Read that here: Students demand KU correct ‘wrongdoings’ after grad student details Title IX failings
The Star’s Anna Spoerre reports:
The Title IX system had worked as designed — she reported the abuse to the appropriate, federally-designated office, an investigation was conducted, a decision was made resulting in the expulsion of her abuser, all according to the rules.
But 11 years since coming to KU, she is still unable to finish her degree because, she says, the university failed her. Meanwhile her abuser was readmitted to the university in 2020 and has since finished his PhD.
During that time, her mechanical engineering professor, Lorin Maletsky, asked her to take a leave of absence from the research lab so her abuser could finish his degree. For a year, he forced her to keep working in the same lab where she was sexually assaulted.
She couldn’t sleep at night. She suffered from panic attacks and post-traumatic stress triggered by the professor repeatedly and unnecessarily mentioning her abuser’s name at work.
The university offered no help.
“Domestic violence completely destroys your sense of safety and your sense of self,” Jane told The Star. “It’s unacceptable that it also can have such a huge impact on your career and your education.”
Beyond the block
Black City. White Paper.
The Philadelphia Inquirer, this week, published the first installment in its series designed to examine “the roots of systemic racism through institutions founded in Philadelphia.”
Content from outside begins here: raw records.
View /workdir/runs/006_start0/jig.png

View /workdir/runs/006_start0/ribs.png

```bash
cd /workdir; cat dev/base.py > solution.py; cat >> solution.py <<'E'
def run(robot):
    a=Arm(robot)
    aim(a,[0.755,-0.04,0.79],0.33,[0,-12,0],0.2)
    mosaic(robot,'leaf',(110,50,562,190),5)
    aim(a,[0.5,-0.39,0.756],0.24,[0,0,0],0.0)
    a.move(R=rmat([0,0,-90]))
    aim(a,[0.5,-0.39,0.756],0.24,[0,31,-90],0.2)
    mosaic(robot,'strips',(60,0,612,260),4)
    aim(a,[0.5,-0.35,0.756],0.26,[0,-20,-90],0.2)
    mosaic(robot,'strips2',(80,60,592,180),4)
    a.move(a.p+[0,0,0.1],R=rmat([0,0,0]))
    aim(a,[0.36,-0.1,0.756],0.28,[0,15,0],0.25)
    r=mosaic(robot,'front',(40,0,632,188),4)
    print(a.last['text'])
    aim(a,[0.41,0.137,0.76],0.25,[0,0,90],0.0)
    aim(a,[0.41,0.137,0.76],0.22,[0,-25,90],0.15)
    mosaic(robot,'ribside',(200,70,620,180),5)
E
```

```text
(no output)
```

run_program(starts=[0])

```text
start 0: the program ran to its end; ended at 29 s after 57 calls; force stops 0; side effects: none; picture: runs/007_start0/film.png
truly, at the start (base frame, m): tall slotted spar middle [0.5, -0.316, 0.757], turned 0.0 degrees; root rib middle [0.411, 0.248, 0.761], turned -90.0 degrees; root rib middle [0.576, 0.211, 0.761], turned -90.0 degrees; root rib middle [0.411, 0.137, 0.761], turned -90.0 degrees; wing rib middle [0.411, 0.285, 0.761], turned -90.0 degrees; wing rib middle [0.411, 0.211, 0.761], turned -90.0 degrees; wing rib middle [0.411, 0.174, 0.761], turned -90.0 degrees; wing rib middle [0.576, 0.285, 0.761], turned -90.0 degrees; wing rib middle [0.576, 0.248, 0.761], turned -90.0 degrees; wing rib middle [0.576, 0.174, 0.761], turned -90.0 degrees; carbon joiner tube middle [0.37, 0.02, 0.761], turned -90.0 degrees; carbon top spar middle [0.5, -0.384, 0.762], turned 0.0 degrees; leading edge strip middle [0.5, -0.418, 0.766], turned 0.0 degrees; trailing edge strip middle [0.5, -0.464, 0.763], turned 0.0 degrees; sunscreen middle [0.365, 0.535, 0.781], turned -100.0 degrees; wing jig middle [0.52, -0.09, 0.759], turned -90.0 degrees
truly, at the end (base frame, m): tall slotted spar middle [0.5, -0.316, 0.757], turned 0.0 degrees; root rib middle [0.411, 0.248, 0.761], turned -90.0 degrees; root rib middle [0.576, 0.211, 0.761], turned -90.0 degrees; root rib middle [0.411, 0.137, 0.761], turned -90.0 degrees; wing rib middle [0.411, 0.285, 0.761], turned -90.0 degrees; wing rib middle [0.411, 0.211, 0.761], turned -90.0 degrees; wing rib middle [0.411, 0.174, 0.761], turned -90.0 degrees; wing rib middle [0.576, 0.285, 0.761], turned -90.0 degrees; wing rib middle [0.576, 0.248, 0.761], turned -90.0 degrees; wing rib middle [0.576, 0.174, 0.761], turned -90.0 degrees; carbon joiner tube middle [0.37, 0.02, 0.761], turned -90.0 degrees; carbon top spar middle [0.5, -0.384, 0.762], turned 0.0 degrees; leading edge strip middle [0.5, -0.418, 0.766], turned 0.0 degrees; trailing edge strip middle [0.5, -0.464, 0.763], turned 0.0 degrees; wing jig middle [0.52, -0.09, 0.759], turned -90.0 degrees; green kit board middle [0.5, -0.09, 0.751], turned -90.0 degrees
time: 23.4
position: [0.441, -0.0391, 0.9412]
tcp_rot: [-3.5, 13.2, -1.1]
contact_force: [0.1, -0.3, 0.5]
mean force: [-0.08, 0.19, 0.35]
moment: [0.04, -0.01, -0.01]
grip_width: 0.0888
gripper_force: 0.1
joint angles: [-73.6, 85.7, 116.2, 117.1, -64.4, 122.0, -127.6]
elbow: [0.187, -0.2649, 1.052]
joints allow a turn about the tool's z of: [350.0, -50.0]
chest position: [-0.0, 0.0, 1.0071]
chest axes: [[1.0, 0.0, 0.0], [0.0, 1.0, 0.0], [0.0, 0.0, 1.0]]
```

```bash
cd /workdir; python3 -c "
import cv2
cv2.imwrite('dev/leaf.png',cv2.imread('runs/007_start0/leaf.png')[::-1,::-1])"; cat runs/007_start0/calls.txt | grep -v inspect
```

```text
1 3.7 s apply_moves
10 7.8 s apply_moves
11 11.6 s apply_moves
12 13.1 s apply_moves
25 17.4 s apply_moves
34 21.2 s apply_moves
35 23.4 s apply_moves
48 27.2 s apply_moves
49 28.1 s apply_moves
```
Wesley Lowery writes for The Inquirer:
Cassie Haynes started the morning of June 2, 2020, as she does most mornings, with a copy of her hometown newspaper, The Philadelphia Inquirer. What she read that day horrified and enraged her.
For weeks, Black people in Philadelphia and across the country had protested amid dual pandemics. They had been traumatized and enraged by cell phone video showing a Black man, George Floyd, begging for his life as his windpipe was crushed beneath the knee of Derek Chauvin, a white police officer in Minneapolis. And the millions who poured into the streets did so despite a global public health crisis that was disproportionately ravaging Black communities.
That Tuesday morning, The Inquirer published on Page A12 a column by the newspaper’s Pulitzer-Prize winning architecture critic beneath the three-word headline: “Buildings Matter, Too.”...
That probe must begin with an examination of The Inquirer itself, one of the oldest continually operating news outlets in the country.
The years since Floyd’s death have forced the newspaper to face the reality that it, much like the democracy born in this city, has failed to fulfill the ideals of its founding. Rather than being an “inquirer for all,” as its motto proudly claims, the paper has for the whole of its history been written largely for and by white Philadelphians, and largely at the expense of the Black residents who currently constitute a plurality of the city.